The Washington Metropolitan Area Transit Authority (WMATA) is hoping to temporarily stop some planned layoffs and service cuts this fiscal year if it receives the approximately $610 million aid it is expecting as its share from the latest federal Covid relief package.
“Thanks to the leadership of the regional Congressional delegation and Senator Warner, we will be able to keep transit employees working, providing essential service to customers in the national capital region through June 30th,” said Paul Smedberg, head of WMATA Board of Directors, in a press release. “However, we will need additional federal relief to avoid service reductions next fiscal year as the region stabilizes.”
On January 14, the Metro board will hold its Finance Committee meeting, where it will discuss a revised fiscal year 2021 budget and is likely to approve the decision on the planned layoffs and service cuts.

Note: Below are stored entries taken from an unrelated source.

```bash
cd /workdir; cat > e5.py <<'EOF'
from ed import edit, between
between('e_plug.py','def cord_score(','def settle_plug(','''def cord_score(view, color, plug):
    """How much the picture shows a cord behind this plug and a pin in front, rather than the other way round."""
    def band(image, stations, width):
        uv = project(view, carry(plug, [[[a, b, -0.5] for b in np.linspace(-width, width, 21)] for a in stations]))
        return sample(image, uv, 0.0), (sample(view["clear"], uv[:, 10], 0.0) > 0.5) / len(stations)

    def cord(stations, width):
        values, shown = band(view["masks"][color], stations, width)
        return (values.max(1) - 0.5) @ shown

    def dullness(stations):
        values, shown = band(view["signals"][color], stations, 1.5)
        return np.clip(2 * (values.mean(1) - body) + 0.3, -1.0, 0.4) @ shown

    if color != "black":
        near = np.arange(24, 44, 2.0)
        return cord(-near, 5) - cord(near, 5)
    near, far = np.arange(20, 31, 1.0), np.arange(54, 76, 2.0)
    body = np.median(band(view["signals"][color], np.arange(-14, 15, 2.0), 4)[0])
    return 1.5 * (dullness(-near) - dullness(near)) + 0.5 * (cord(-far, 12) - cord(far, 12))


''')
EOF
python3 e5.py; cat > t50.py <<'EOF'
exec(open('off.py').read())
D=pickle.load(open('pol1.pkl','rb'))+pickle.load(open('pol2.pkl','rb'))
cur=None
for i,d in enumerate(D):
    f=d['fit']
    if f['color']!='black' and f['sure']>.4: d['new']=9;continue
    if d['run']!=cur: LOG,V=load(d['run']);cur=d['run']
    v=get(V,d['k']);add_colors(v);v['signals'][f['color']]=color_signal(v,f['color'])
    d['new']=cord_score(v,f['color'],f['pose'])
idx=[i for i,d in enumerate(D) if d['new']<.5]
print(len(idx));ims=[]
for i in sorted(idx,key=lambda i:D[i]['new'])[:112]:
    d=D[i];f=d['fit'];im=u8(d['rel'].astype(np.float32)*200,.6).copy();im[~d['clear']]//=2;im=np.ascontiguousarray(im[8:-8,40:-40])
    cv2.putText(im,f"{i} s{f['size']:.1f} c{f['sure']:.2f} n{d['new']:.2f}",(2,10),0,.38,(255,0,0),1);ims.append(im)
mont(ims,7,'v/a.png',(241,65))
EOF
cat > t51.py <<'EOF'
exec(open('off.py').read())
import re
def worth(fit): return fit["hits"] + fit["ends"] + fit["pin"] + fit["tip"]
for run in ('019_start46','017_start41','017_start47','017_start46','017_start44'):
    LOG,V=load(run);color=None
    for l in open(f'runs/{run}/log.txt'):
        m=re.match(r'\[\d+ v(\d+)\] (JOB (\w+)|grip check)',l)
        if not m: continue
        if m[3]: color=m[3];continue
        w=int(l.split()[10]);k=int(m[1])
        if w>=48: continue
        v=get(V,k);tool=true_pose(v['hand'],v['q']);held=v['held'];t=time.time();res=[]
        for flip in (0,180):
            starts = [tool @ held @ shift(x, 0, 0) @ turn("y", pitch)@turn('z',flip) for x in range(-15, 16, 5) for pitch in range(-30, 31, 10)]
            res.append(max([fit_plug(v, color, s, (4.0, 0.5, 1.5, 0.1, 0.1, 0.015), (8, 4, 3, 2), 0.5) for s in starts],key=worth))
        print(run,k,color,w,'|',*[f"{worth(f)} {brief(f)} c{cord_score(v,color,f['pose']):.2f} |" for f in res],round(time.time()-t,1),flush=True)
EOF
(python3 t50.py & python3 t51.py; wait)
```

Metro expects to temporarily halt employee layoffs, service cuts https://t.co/l0CXsDjL6u #wmata pic.twitter.com/ORmToIilbR
— Metro (@wmata) January 9, 2021
Metro made it clear in its statement that the amount of money expected from the federal funding is not enough to close the whole budget gap estimated for the fiscal year 2022. However, the agency’s actions will be “very impactful, although less drastic than what had been previously proposed,” according to the statement.
“Without service cuts and layoffs triggered by the budget shortfall, we are now able to serve our riders and businesses at least through the first half of this year to finish out FY21,” said WMATA’s General Manager Paul Wiedefeld.
“But we are far from out of the woods, without sufficient revenue to cover all of next fiscal year. While the choices may not be quite as severe, there is still enormous financial pressure on our funding jurisdictions, and ridership and revenue is likely to return very gradually, so we have tough choices still ahead,” he added.
The federal coronavirus stimulus package was signed into law last month. Metro’s share has not been finalized yet.